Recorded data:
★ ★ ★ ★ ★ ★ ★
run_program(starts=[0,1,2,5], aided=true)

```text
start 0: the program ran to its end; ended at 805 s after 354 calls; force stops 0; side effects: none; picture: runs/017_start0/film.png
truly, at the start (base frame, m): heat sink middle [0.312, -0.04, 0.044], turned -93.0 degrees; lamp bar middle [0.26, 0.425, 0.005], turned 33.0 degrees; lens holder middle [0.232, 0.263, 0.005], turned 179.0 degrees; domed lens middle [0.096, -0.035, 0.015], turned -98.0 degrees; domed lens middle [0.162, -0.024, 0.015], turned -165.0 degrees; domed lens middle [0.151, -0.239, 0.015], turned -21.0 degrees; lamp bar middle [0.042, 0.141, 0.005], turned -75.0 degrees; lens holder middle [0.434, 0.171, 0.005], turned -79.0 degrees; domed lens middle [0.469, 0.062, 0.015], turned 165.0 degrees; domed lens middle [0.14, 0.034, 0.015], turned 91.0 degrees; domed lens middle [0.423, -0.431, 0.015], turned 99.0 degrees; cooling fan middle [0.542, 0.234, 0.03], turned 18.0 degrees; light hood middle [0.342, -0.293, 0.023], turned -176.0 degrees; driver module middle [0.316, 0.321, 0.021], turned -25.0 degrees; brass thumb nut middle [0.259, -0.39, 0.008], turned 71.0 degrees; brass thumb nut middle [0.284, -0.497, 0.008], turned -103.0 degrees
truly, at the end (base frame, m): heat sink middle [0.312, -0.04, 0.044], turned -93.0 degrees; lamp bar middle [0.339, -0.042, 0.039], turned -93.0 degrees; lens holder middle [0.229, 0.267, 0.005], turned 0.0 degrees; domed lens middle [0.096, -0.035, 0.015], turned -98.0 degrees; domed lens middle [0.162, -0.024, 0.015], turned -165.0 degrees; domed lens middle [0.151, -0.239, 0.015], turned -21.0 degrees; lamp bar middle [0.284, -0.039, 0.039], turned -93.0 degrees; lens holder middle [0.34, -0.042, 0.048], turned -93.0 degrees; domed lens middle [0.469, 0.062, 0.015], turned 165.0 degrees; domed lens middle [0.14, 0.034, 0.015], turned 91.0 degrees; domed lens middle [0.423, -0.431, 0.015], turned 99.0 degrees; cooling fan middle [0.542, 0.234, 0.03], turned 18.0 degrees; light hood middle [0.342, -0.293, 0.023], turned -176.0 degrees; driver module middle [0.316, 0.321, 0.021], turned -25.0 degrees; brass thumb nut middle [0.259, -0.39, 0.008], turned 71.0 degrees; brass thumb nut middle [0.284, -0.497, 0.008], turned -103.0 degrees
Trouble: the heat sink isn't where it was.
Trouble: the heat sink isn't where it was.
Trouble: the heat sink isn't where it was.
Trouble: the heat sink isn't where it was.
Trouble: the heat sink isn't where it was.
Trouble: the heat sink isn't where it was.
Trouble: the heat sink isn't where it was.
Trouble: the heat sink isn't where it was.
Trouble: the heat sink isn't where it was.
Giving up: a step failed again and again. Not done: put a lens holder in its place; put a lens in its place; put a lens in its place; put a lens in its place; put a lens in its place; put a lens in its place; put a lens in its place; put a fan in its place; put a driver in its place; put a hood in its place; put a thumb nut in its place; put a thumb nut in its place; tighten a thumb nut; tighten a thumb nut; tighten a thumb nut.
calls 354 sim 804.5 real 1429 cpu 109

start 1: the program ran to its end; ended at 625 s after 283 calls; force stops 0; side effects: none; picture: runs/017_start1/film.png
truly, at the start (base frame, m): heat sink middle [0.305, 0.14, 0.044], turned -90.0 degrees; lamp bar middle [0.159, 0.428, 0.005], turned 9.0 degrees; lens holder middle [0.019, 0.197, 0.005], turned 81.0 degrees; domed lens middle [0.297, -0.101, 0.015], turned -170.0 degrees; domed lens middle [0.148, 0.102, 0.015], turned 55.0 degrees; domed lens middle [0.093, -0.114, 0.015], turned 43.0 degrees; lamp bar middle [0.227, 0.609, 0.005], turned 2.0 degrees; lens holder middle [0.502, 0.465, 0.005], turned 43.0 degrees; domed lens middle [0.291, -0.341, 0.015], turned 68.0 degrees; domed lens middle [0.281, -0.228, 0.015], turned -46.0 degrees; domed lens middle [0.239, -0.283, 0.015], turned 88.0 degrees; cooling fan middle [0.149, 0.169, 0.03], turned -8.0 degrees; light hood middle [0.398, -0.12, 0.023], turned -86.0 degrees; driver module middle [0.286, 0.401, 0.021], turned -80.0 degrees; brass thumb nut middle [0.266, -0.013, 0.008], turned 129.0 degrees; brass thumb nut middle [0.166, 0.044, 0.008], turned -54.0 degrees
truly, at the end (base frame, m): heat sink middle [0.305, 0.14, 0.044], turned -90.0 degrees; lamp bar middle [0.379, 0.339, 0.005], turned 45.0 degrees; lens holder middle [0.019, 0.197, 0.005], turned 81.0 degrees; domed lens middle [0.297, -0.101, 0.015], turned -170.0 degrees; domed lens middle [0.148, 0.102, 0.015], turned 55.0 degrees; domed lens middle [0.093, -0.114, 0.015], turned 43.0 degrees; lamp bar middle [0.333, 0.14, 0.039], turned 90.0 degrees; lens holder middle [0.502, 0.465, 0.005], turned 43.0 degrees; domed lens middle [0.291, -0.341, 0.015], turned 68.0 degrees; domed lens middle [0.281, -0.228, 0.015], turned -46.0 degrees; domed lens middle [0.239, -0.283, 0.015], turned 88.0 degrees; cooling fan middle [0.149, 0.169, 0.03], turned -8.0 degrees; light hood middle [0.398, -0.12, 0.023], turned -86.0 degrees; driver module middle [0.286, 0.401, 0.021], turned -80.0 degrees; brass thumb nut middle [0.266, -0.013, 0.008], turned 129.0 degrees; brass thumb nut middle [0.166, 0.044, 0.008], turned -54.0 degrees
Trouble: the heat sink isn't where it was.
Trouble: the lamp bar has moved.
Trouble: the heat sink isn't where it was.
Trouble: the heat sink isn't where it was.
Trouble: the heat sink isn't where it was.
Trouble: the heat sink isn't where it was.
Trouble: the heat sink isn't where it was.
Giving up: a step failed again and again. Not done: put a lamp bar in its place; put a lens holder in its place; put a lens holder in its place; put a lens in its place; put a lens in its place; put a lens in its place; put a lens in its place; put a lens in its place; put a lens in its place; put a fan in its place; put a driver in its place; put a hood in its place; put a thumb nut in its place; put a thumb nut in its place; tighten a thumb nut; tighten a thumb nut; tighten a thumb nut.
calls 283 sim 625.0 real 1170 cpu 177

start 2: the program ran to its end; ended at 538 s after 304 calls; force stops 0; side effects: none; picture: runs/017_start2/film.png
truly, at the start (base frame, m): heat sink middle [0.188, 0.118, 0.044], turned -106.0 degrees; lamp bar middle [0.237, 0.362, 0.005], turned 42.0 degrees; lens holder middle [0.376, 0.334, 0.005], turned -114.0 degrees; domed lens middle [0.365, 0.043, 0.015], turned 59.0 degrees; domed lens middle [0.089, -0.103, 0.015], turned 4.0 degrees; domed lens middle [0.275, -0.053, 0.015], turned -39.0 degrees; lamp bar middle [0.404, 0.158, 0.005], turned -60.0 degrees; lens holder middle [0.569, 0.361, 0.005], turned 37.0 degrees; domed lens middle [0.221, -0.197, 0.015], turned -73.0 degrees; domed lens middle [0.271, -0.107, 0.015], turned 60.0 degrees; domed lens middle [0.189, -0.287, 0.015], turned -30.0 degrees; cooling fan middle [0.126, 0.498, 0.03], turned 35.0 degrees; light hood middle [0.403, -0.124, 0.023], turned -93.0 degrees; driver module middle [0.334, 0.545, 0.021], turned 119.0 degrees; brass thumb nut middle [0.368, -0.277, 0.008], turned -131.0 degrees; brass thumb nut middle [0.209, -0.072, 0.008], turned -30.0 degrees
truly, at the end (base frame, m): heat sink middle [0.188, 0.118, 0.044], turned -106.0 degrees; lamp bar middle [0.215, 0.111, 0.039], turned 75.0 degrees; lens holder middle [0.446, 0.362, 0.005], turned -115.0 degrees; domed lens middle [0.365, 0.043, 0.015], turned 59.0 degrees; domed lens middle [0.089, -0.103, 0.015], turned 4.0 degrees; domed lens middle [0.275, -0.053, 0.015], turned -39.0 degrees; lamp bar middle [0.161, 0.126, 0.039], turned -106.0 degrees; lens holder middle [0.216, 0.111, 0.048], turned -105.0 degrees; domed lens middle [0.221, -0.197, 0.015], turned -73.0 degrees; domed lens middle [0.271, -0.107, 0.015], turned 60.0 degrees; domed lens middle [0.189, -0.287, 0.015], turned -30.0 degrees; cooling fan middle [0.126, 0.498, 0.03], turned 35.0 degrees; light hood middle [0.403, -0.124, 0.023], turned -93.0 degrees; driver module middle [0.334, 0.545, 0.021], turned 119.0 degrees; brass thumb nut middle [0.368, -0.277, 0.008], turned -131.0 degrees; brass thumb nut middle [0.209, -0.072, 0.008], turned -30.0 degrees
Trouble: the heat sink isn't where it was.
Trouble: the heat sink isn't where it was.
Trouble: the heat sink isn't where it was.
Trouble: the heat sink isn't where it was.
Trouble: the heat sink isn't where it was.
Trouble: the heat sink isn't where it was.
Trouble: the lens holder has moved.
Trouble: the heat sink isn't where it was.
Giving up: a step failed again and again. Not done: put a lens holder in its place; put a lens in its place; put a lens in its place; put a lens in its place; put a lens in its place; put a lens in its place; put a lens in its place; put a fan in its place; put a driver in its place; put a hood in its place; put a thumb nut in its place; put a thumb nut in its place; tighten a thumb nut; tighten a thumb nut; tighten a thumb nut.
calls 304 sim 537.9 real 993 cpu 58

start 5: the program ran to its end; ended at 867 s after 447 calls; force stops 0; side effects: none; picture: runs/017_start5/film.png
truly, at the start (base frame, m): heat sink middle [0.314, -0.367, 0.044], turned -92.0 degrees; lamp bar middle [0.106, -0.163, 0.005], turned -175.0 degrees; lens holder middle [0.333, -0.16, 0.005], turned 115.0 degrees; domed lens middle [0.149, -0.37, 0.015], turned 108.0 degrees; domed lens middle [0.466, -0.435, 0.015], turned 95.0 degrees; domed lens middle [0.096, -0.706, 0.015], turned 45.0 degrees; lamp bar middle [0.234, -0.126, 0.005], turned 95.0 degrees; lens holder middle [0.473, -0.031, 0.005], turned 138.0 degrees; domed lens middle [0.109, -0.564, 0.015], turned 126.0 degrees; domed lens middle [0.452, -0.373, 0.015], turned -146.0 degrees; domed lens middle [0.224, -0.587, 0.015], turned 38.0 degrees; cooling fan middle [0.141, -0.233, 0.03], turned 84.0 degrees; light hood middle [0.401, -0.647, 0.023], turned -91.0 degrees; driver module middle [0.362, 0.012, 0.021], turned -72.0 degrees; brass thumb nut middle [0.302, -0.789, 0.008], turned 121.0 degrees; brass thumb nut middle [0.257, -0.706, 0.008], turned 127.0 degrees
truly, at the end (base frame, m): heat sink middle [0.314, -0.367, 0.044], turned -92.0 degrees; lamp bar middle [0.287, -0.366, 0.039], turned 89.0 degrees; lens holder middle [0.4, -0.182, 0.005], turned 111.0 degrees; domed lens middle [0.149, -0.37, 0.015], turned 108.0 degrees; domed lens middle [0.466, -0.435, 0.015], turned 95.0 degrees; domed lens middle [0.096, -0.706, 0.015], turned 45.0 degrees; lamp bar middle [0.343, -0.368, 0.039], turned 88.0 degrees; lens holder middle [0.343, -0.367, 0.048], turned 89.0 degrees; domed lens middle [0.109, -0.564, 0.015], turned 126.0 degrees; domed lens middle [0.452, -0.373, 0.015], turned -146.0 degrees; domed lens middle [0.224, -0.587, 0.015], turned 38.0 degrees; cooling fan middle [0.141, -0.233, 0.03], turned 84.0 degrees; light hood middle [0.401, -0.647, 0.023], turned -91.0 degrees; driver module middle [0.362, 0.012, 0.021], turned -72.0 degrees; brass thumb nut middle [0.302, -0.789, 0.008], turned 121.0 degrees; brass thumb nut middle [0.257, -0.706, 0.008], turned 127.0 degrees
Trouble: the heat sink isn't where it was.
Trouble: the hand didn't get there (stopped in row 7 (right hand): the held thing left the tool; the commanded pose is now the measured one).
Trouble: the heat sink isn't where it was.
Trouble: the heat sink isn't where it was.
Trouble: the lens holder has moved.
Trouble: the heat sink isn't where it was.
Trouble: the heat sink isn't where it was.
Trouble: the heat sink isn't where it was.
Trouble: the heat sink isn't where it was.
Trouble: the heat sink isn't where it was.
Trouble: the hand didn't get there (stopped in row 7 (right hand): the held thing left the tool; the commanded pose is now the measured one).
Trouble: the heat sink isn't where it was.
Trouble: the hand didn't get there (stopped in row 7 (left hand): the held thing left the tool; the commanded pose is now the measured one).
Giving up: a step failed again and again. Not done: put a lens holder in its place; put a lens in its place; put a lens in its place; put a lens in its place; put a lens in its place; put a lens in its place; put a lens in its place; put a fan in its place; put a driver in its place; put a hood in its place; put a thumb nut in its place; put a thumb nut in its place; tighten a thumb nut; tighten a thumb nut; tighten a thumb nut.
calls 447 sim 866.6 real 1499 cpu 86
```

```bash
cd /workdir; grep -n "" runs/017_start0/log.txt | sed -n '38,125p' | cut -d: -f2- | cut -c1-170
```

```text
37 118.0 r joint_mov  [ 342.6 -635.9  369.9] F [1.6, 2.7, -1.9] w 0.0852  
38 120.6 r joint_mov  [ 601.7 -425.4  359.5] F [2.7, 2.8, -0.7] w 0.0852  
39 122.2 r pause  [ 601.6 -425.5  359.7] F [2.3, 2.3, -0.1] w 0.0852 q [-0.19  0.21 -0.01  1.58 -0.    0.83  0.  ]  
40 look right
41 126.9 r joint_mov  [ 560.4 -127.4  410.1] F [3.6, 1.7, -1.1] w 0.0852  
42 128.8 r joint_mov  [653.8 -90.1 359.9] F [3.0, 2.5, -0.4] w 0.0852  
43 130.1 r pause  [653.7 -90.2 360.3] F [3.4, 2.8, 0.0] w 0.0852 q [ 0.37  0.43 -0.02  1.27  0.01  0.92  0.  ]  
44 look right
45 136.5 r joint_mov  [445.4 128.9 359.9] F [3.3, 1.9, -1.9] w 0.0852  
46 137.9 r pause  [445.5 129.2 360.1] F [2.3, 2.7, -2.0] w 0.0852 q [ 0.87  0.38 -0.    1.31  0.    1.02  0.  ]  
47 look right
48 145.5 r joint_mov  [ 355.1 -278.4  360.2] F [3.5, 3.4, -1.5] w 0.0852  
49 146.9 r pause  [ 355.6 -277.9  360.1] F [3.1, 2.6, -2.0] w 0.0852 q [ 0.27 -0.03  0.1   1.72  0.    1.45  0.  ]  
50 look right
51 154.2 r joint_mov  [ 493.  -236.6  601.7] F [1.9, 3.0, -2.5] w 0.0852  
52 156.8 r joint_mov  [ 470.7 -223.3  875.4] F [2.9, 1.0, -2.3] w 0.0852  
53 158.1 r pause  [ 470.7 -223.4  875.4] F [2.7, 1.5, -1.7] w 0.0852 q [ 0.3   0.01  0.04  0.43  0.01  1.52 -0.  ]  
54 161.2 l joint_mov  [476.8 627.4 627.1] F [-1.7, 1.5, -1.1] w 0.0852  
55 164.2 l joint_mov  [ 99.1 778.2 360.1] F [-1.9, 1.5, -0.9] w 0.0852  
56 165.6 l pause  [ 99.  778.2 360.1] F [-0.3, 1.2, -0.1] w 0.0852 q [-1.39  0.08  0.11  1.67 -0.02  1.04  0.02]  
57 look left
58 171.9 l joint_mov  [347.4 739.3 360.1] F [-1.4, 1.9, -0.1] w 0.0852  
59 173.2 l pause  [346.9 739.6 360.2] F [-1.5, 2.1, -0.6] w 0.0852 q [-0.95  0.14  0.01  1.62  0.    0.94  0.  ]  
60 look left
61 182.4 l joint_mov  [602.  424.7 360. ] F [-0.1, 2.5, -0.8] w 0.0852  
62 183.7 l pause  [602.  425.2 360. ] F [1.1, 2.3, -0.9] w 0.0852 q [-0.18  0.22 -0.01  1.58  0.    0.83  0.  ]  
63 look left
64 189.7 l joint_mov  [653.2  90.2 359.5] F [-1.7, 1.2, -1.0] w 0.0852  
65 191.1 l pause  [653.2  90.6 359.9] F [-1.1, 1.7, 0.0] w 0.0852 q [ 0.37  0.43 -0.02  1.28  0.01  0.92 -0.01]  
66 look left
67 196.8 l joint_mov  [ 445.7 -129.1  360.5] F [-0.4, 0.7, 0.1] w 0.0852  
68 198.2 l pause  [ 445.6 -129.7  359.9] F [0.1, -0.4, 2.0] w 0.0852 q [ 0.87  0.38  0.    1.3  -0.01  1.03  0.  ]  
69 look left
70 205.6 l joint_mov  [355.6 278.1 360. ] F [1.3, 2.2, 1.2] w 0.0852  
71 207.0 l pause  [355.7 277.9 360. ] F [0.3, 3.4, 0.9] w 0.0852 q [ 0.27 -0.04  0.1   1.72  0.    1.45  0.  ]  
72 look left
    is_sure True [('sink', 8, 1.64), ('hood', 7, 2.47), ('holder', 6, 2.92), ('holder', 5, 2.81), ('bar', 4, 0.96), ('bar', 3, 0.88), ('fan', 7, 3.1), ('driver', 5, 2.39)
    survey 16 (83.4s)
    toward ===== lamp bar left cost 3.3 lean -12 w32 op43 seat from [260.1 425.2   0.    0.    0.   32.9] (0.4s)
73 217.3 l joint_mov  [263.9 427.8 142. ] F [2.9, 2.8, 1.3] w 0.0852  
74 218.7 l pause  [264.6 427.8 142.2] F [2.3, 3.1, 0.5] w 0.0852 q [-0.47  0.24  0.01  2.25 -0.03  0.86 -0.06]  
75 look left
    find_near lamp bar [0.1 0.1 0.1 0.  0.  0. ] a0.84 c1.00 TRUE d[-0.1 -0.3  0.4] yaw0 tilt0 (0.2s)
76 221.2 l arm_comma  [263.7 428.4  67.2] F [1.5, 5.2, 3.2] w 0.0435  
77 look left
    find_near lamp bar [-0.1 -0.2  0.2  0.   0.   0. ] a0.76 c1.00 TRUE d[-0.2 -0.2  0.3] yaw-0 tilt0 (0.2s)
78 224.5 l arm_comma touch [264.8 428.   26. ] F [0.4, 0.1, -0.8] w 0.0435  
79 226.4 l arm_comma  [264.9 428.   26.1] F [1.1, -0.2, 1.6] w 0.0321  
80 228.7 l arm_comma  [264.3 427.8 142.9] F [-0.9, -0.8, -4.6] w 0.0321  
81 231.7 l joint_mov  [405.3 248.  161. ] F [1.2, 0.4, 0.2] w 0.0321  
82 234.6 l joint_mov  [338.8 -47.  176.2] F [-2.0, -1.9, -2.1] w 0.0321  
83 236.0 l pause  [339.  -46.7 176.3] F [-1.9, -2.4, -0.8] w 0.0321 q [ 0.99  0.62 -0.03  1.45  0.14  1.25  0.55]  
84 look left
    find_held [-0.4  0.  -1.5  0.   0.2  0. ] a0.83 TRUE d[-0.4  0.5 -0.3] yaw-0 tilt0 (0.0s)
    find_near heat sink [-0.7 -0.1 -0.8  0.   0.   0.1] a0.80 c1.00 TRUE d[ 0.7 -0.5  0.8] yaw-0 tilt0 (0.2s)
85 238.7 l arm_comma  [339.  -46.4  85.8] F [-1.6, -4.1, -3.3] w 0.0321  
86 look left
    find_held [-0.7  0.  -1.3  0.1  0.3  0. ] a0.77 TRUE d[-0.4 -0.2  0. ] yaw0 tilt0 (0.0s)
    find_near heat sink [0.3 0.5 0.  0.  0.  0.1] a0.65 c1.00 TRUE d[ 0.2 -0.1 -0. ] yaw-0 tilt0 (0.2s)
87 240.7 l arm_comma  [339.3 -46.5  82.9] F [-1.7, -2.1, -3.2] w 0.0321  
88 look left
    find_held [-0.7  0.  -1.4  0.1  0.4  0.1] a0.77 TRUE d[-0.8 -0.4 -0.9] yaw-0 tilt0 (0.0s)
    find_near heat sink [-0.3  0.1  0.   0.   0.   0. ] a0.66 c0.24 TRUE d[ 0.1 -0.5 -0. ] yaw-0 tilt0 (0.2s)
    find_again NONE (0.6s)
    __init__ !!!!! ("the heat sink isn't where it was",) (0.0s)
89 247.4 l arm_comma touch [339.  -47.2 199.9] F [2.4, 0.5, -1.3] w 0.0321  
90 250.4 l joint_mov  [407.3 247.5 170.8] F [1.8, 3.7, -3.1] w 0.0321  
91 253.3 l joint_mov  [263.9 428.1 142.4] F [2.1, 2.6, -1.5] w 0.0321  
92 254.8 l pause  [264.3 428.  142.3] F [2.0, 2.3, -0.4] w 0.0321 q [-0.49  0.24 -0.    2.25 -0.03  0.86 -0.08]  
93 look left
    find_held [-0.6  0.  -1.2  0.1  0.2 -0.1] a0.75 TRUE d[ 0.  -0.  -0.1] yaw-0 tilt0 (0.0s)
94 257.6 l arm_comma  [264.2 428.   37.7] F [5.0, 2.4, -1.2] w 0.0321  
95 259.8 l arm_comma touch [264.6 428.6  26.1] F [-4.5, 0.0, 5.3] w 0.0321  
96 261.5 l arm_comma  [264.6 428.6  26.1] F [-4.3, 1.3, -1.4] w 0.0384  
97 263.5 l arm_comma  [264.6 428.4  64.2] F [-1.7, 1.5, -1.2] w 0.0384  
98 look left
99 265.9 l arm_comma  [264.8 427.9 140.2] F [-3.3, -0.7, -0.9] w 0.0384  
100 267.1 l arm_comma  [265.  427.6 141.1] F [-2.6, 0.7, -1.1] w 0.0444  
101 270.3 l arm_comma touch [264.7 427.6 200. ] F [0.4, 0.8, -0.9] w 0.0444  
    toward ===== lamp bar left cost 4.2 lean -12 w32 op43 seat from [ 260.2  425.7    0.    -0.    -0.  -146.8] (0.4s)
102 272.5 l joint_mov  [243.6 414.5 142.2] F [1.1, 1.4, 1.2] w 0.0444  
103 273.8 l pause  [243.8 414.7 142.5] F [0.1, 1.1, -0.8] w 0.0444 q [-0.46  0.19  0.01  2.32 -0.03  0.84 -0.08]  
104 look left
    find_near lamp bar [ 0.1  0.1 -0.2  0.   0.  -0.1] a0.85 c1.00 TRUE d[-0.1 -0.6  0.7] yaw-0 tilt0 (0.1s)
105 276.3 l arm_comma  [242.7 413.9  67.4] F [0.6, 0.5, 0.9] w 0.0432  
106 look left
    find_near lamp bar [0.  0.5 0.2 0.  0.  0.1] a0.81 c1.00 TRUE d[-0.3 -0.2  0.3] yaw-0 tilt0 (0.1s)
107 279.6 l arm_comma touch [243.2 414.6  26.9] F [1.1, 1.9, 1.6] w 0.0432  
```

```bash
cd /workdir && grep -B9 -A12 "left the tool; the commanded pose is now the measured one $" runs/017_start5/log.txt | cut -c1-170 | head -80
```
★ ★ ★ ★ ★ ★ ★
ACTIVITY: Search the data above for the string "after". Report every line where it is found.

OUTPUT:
start 0: the program ran to its end; ended at 805 s after 354 calls; force stops 0; side effects: none; picture: runs/017_start0/film.png
start 1: the program ran to its end; ended at 625 s after 283 calls; force stops 0; side effects: none; picture: runs/017_start1/film.png
start 2: the program ran to its end; ended at 538 s after 304 calls; force stops 0; side effects: none; picture: runs/017_start2/film.png
start 5: the program ran to its end; ended at 867 s after 447 calls; force stops 0; side effects: none; picture: runs/017_start5/film.png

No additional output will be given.